Он садится, трет ладонью заспанные глаза, поправляет на себе плед.
— Все относительно. Для нас, скорее всего, не может. Хотя я полагаю, что оно способно менять ход. Древние индейцы верили, что, если дышать медленнее, время замедлится тоже. Кстати, где Уильям?
— Пошел в туалет. Скажи, когда мы играем и возвращаемся на Перекрестки, время идет обратно?
— Нет, малышка. Здесь иное. Вы не поворачиваете время вспять, вы создаете иную вероятность. Пускаете поезд событий по другой дороге. Но когда вы оказываетесь на Перекрестке, оно, судя по всему, замедляется. Ровно настолько, сколько вам нужно для перевода стрелки.
— Какой стрелки? — любопытствует Сибил, устраиваясь у Этьена на коленях.
— Ну, некой абстрактной стрелки. Железнодорожные рельсы себе представляешь? Ну вот, там, где рельсы расходятся и поезд может поехать направо или налево, есть стрелка. Такой небольшой направляющий рельс, от положения которого зависит, куда повернет поезд. Вот вы с Уильямом умеете передвигать эти стрелки.
— И ты умеешь.
— Нет, я не умею. То, что я вам с муравьем показывал, — просто фокус. Он среагировал на тональность звука и чуть изменил направление.
— Но это же тоже вероятность, не?..
— Не, — передразнивает девчонку Этьен. — Мне сложно доказать здесь и сейчас, что вы с Уильямом способны изменять события, вернувшись в точку ветвления вероятностей. Это все потому, что я нахожусь в произошедшем уже после того, как вы ее изменили. Я не знаю, не помню, как все случилось в естественном ходе вещей. Таково свойство человеческого восприятия.

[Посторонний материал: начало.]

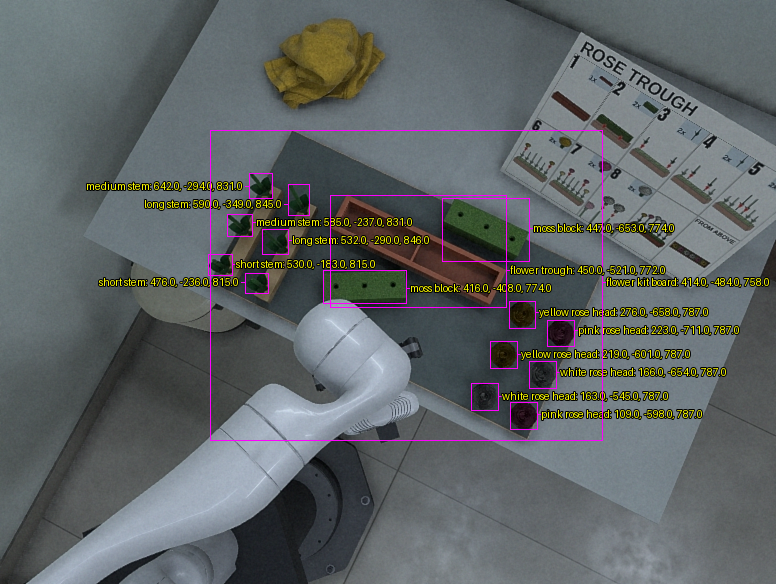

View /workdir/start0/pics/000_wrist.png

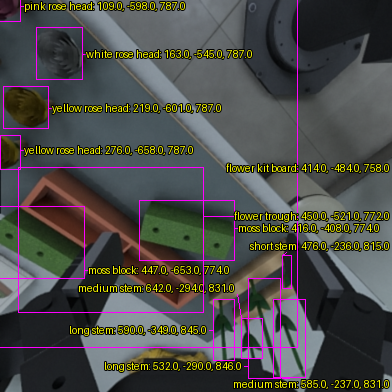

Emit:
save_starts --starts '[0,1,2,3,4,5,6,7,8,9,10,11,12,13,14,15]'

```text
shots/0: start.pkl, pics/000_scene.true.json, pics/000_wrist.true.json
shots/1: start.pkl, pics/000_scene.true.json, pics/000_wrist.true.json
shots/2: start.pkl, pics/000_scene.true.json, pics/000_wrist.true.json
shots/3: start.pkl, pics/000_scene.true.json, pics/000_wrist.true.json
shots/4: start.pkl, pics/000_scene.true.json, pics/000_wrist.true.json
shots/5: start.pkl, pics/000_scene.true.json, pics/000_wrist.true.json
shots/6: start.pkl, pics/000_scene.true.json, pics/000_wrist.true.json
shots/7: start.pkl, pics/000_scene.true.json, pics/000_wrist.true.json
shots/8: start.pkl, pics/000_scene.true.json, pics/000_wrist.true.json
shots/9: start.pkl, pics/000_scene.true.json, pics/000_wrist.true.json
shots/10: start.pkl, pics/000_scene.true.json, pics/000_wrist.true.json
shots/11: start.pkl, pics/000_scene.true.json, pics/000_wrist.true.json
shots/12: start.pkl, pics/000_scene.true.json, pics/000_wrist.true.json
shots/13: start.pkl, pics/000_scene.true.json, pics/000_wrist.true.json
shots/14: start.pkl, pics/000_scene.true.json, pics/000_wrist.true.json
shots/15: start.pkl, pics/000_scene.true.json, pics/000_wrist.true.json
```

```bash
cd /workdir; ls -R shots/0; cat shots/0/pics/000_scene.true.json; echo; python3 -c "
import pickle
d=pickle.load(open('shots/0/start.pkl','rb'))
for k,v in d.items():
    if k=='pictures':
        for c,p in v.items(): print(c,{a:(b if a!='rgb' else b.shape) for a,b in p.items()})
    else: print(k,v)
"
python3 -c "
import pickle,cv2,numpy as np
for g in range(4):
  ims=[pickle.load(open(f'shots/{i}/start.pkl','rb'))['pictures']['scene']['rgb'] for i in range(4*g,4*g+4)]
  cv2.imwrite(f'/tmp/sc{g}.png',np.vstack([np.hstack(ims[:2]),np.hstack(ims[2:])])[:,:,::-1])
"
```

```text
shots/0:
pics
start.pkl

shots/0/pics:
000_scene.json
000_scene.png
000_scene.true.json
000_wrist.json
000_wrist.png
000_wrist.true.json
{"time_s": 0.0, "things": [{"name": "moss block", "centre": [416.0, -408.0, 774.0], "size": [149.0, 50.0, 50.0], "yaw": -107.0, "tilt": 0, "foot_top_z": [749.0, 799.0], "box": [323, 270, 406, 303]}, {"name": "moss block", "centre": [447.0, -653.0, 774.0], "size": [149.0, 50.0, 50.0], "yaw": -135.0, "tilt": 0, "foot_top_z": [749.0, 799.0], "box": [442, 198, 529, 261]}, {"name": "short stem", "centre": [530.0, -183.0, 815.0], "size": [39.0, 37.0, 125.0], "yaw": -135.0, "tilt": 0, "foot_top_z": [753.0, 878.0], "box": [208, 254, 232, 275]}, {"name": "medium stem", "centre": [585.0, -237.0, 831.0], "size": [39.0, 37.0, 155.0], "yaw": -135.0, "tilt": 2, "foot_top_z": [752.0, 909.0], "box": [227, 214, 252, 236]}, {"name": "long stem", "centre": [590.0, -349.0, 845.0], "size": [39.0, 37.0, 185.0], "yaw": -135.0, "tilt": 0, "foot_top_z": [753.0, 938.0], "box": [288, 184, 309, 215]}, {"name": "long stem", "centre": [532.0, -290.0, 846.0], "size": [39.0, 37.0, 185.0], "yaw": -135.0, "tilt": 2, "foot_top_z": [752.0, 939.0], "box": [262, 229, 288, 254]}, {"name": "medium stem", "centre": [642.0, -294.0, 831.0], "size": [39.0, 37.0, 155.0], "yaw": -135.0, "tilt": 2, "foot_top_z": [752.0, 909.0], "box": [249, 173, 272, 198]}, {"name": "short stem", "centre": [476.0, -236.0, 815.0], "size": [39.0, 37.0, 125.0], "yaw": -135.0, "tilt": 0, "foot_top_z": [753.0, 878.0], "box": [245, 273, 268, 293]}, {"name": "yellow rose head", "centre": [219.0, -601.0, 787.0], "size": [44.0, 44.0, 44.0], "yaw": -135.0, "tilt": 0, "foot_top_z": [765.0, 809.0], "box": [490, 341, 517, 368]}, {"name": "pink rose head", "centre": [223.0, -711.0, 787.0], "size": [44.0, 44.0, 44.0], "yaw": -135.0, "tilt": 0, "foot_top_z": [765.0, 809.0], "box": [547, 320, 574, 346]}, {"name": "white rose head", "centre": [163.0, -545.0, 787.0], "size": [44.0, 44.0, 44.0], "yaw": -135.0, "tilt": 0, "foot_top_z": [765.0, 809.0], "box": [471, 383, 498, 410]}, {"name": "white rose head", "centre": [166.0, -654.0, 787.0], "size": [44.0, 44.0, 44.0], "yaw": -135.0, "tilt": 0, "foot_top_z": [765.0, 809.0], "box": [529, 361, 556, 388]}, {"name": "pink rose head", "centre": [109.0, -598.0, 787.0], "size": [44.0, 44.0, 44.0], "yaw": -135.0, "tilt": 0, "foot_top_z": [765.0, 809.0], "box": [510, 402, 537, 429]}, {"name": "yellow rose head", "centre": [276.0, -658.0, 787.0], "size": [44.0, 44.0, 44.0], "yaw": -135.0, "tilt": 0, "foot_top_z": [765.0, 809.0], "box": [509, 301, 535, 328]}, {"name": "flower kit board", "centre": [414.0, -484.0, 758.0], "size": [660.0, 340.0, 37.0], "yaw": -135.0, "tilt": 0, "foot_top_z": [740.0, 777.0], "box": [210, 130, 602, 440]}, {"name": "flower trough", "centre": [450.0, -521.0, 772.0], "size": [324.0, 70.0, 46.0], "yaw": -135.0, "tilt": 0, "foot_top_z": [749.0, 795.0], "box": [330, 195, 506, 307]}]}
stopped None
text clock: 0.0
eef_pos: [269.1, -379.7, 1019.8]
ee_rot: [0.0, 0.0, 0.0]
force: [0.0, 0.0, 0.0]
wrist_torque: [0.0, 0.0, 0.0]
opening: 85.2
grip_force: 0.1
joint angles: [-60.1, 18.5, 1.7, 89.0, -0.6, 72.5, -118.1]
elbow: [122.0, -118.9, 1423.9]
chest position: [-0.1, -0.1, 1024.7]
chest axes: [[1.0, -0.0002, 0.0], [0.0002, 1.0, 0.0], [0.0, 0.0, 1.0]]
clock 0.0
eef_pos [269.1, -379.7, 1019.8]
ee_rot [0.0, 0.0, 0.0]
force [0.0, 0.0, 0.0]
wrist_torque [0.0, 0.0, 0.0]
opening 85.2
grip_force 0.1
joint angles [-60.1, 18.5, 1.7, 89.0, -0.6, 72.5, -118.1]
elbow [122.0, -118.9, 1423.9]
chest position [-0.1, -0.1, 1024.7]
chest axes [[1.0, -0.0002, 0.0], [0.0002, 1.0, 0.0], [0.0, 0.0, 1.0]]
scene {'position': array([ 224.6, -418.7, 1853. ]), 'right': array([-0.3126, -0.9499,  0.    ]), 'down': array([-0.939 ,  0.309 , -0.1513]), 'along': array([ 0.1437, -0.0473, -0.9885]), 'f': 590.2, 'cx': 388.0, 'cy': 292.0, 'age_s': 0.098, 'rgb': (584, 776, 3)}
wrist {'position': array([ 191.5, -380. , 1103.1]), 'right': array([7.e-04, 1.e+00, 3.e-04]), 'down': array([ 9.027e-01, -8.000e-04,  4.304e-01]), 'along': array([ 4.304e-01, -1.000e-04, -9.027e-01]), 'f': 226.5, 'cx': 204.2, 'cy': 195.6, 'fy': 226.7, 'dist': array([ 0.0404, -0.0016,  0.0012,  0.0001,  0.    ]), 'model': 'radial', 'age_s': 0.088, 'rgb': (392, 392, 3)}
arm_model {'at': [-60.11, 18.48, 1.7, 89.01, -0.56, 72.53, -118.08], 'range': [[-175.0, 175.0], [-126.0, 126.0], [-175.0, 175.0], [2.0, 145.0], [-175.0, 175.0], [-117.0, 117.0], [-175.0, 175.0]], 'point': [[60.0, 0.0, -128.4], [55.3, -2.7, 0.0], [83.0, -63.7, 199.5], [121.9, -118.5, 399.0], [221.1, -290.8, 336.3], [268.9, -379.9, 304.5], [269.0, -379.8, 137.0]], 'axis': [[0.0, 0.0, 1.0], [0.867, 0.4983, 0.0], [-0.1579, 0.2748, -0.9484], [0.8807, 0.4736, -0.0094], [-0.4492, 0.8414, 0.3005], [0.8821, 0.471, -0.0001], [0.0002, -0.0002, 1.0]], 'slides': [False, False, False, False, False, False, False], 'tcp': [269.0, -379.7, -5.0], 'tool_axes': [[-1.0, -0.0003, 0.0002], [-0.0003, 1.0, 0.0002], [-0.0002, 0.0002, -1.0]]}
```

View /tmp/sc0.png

В комнату тихо заходит Уильям в длинной мужской рубахе с закатанными рукавами. Смотрит на Этьена грустно, хочет что-то сказать, но сестра опережает его:
— Не говори ему, не надо.
— Он все равно поймет.
— Я уже понял. Вчера вы что-то поменяли.
Близнецы кивают. Уильям протягивает сестре сухую рубаху:
— Переоденься. Этьен, в этом доме все часы стоят. Как узнать, сколько времени?

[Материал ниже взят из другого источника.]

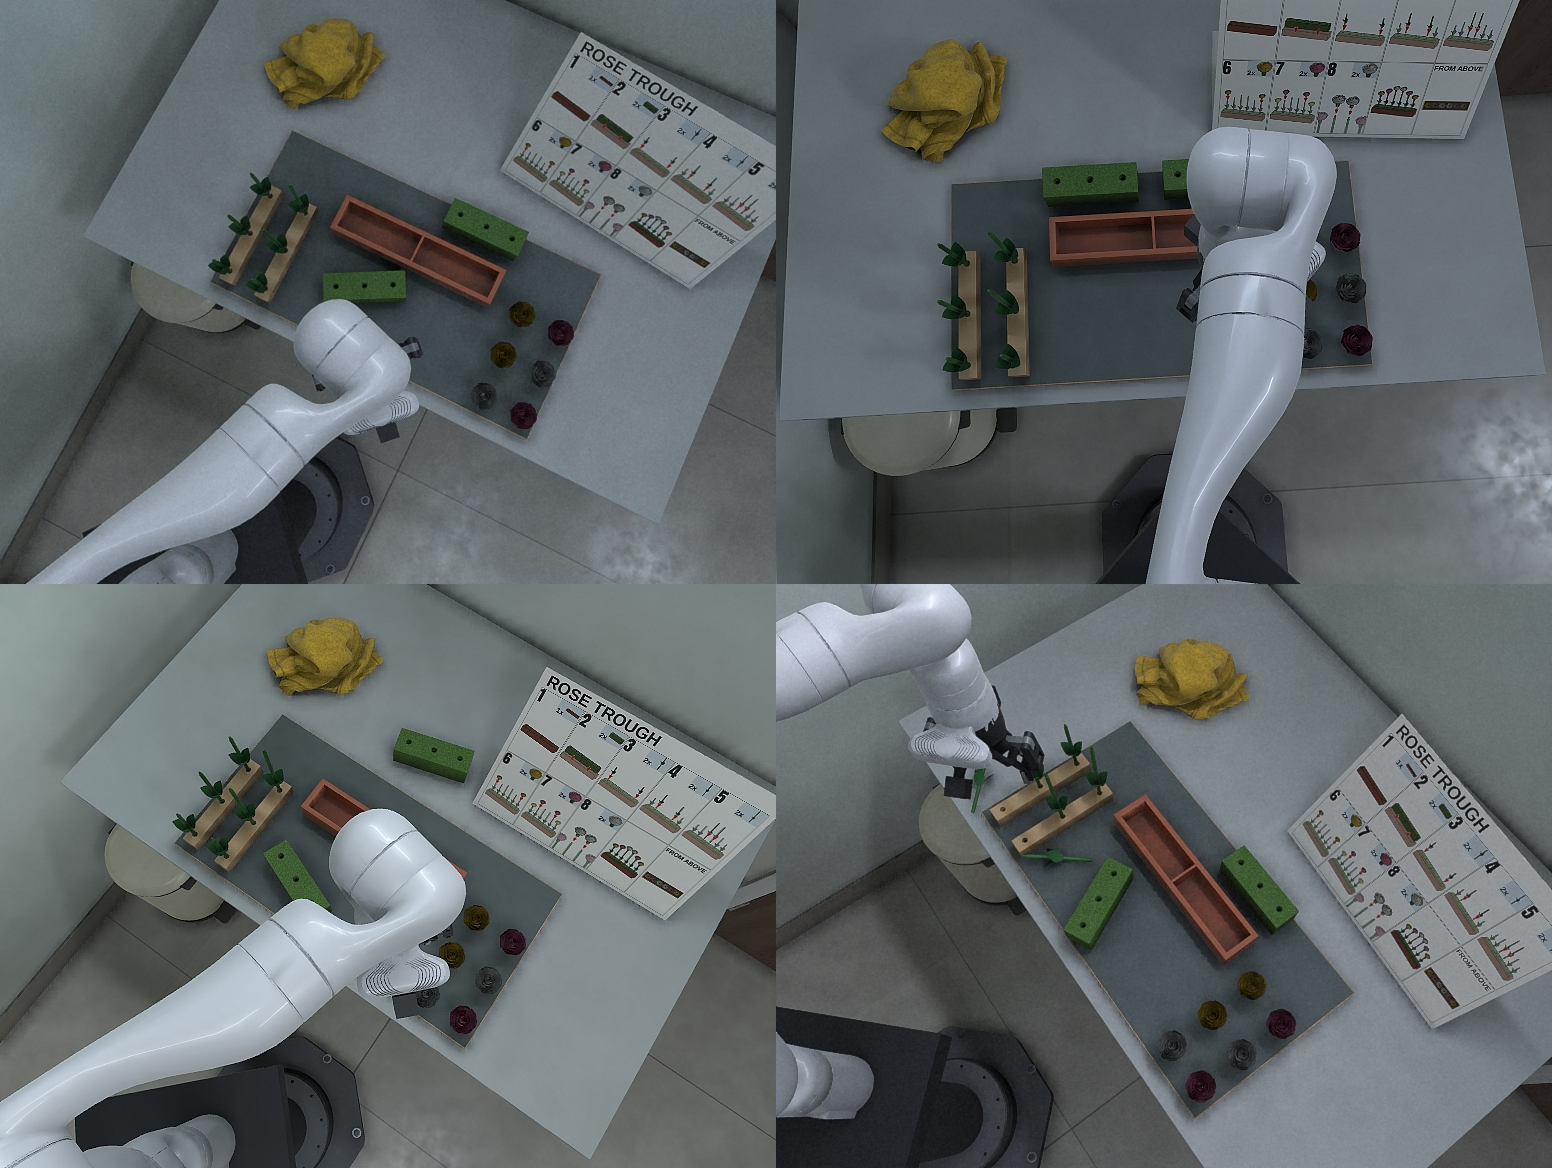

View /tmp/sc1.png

— А не узнаешь, — уверенно утверждает Сибил. — Оно течет тут иначе. Оно дало нам отдохнуть, и теперь можно идти дальше. Правда, Этьен?

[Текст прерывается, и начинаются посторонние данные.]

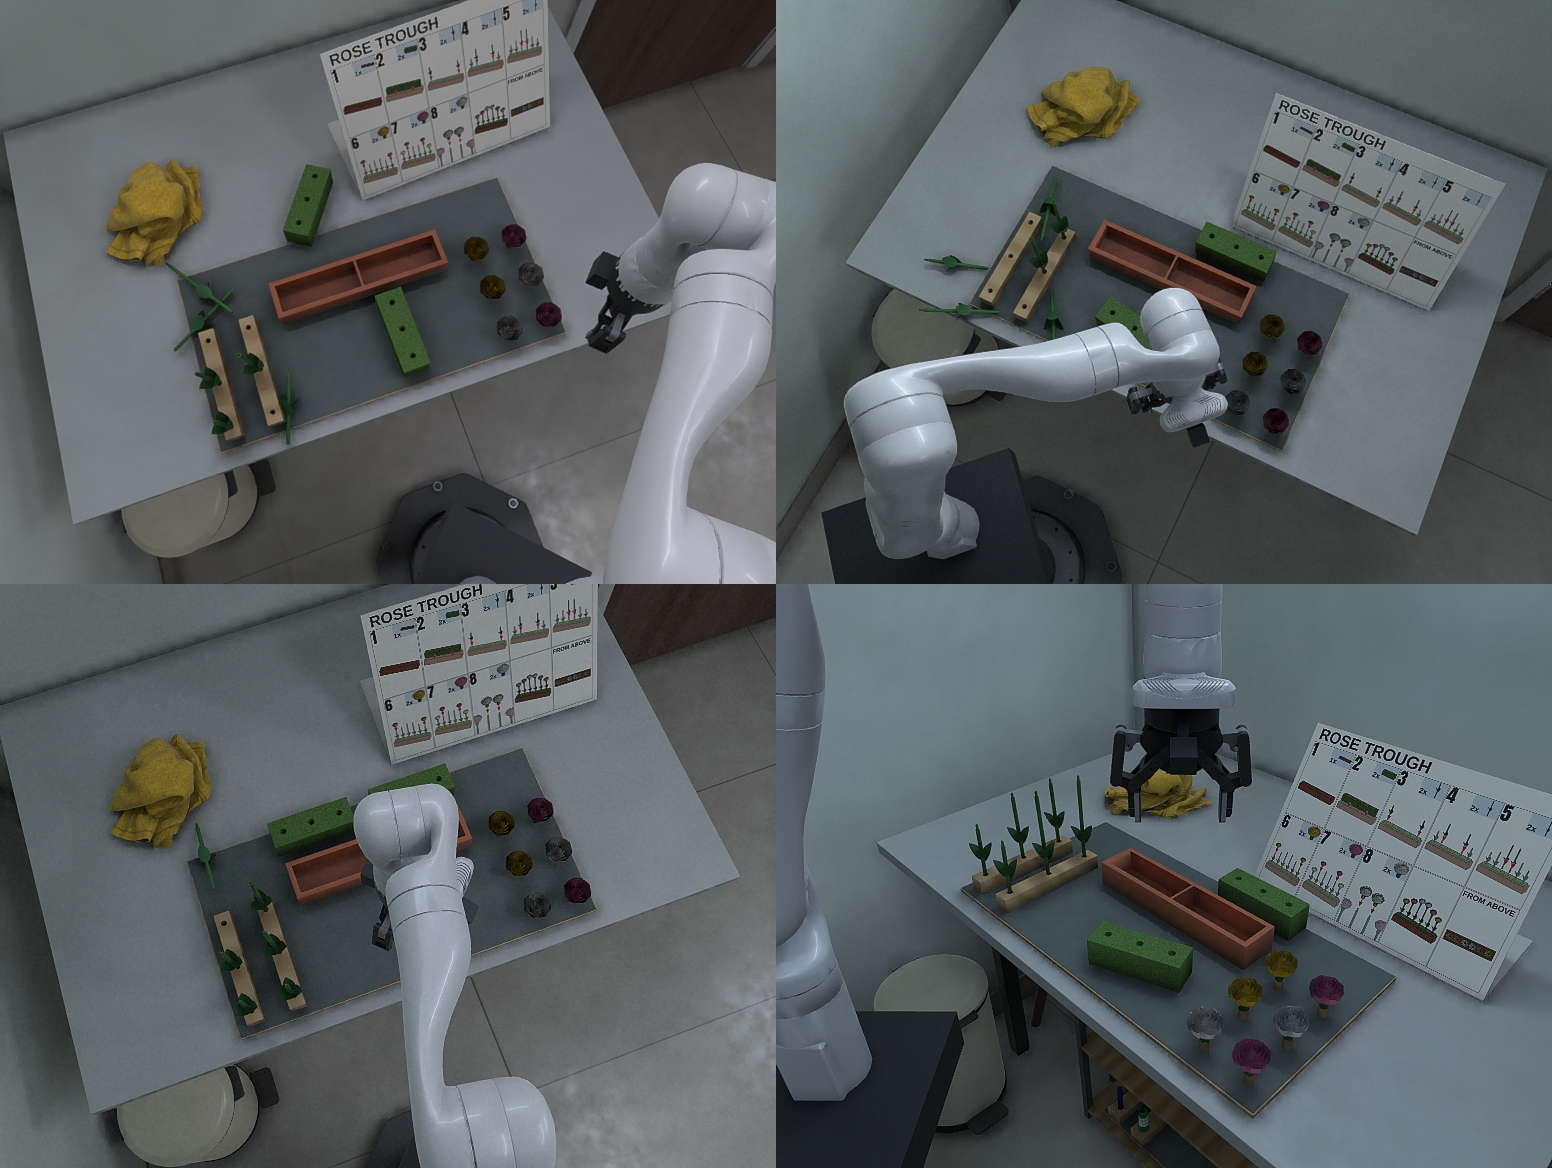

Легран не отвечает. Ссаживает Сибил с колен, встает, подбирает с пола мокрую одежду и идет в соседнюю комнату переодеваться. Мысль о вчерашнем Перекрестке не дает ему покоя.
«Мария погибла. Если бы они ничего не меняли, она жила бы сейчас? Зачем они это сделали, они же знали…»
Прикосновение сырой ткани к коже вызывает озноб. Если без рубашки еще как-то можно обойтись, то без брюк — уже никак. Этьен вытряхивает из ботинка мятую газету, ощупывает его изнутри. Бесполезно. Нельзя просушить вещи в неотапливаемом помещении за пару часов.
«Сколько нам еще идти? Мы на втором ярусе, до угла Санграсс еще ярдов триста. Дальше куда? Карта-то — в машине…»
Он пытается восстановить маршрут по памяти, но слишком плохо знает этот район.
«Не отчаиваться. Не раскисать. Близнецы уверены, что их ждут, значит, так и есть. Будь они обычными детьми, в жизни бы не стал их слушать. Но эти знают наверняка. Так что мы доберемся».
Этьен выглядывает в окно и с удивлением понимает, что уровень воды немного спал. Он решает спуститься и прикинуть, как двигаться дальше.